Muy pronto, sin embargo, Chávez se persuadió de que eso de andar por los pueblos exhortando al populacho mulatón y desdentado a no acudir a las urnas porque las elecciones son una farsa burguesa en la que el pueblo nunca puede ganar puesto que el sistema electoral está calculadamente concebido por la oligarquía y el imperialismo yanqui para etcétera, etcétera, era una inconducente pendejada.
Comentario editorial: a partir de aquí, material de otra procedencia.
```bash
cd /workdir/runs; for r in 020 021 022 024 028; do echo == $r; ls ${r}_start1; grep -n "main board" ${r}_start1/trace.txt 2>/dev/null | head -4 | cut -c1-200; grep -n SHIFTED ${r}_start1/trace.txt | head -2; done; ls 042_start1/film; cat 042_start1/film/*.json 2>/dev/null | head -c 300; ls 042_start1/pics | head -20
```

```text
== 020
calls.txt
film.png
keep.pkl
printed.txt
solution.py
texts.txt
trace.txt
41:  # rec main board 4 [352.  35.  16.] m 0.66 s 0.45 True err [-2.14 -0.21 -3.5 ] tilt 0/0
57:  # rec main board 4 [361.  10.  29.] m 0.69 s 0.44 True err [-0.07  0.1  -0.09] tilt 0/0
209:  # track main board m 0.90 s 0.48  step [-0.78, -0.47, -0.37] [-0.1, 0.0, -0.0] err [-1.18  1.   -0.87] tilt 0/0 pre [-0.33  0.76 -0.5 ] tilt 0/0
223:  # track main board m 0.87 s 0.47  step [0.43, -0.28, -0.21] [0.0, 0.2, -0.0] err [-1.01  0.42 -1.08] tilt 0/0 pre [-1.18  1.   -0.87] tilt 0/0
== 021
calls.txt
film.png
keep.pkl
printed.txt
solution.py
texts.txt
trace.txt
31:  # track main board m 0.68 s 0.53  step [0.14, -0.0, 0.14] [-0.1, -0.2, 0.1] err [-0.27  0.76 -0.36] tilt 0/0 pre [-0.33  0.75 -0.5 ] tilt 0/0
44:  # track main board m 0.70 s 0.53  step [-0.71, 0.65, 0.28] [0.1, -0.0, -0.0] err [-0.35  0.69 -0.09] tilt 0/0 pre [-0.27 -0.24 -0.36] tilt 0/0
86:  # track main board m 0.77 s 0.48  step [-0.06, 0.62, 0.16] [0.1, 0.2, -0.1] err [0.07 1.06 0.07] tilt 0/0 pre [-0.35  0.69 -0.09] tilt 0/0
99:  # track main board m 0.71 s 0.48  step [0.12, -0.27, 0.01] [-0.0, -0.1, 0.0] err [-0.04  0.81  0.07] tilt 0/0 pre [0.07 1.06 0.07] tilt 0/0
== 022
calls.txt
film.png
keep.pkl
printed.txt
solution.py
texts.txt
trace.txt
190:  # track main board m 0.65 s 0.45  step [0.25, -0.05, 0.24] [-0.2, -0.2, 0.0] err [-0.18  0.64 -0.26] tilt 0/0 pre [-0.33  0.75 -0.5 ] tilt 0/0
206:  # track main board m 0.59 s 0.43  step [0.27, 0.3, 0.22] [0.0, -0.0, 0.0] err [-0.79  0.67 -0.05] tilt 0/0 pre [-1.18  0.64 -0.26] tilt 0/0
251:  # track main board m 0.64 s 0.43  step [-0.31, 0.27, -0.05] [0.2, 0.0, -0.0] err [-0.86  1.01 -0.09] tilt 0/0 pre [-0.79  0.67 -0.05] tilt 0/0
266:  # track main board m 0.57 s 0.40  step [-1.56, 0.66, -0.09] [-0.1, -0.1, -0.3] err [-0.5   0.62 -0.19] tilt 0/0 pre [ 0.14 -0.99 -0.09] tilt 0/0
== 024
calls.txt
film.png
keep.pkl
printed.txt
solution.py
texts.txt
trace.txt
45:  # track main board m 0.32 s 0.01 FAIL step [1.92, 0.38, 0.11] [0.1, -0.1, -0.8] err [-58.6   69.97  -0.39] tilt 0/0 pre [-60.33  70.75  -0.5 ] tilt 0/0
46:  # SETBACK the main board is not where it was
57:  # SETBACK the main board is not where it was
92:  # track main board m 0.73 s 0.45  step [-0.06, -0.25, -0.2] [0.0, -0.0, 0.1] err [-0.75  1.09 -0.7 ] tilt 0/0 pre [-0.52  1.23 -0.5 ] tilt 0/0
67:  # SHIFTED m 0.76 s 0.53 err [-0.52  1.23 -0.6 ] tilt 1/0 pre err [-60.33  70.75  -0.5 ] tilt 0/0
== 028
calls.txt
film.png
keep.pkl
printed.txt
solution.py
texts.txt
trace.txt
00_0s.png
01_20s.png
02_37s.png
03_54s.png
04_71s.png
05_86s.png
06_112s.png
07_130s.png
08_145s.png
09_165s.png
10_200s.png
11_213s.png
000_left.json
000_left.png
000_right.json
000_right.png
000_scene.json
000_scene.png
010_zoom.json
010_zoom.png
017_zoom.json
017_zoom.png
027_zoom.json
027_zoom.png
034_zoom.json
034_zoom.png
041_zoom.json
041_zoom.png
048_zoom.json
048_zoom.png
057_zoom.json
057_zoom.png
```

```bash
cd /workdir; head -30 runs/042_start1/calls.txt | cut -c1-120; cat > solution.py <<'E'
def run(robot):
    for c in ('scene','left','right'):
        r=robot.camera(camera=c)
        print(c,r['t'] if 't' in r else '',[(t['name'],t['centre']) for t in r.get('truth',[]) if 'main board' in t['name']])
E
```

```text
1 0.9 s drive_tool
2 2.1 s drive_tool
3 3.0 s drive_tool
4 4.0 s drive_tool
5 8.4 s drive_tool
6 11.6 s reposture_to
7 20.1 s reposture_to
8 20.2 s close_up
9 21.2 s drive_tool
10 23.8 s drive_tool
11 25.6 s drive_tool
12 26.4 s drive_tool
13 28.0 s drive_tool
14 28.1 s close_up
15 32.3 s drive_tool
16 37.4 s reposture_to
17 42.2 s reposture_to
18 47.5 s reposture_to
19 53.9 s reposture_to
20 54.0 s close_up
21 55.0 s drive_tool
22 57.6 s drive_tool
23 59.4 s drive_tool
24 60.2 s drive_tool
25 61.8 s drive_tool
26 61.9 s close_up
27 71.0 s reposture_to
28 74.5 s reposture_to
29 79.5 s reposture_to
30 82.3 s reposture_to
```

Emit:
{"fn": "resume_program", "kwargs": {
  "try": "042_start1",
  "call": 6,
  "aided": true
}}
Ciertamente, él no había hecho la fuerte inversión de encabezar un alzamiento militar y purgar pena de prisión para terminar de invitado crónico dominical de los programas de opinión radiales de San Rafael de Ejido, estado Mérida o Temblador en Monagas. Pero para aquel Chávez abstencionista, apóstol del voto nulo militante, acudir a elecciones era convertirse en auxiliar de uno de los más sofisticados dispositivos de dominación que los ricos hayan urdido nunca para joder a los pobres del mundo: las elecciones.

La leyenda de su vida quiere que sea en esa sazón cuando Luis Miquilena, un antiguo organizador sindical que ya en 1936 integraba el all star de los comunistas venezolanos, le muestre, a comienzos de 1997, una encuesta de “intención de voto” en la que Chávez le saca ventaja de 900.707 cuerpos a la gran esperanza blanca del ya agotado bipartidismo de Acción Democrática y Copei: Irene Sáez, ex reina de belleza, ex relacionista pública de un ya olvidado banquero fraudulento, antigua alcaldesa del municipio Chacao, la más rubia de las tontas entre las rubias tontas.

Fue Miquilena quien le hizo ver a Chávez que, de lanzar su candidatura en aquel momento, ganarle la presidencia de Venezuela a la reina tonta sería pelea de burro contra tigre, como suele decirse.

Miquilena le habló también de un episodio de nuestro siglo XX en el que la insurgencia se impuso justamente porque no se abstuvo de acudir a una elección.

La composición sectaria de un colegio electoral obsecuente y presto al fraude no fue entonces motivo suficiente para que una coalición democrática tirase la toalla en 1956. En efecto, fue durante lo más intraficable de una dictadura militar cuando se impuso entre los partidos opositores la decisión de ir a un plebiscito convocado por aquella y descrito por los abstencionistas de entonces como un matadero.

Sabemos lo que pasó: juntos derrotaron al dictador Pérez Jiménez, desencadenando la crisis política terminal de aquel régimen odioso.

Traigo a colación el plebiscito de 1956 porque, admitido y dicho por el propio Chávez, escuchar a Miquilena alegar vehementemente contra el abstencionismo fue decisivo en su carrera hacia el poder. Hacer a un lado su abstencionismo de muchacho malcriado allanó a Hugo Chávez, al fin, el camino a Miraflores.

Sí, sí; ya sé que hay que tomar con pinzas las comparaciones entre momentos históricos distintos. Sin embargo, he invitado al diabólico Luis Miquilena a mi columna, a solo dos días de las elecciones regionales del 15 de octubre, porque este cuento de Chávez aún puede tener cierto valor didáctico para los indecisos.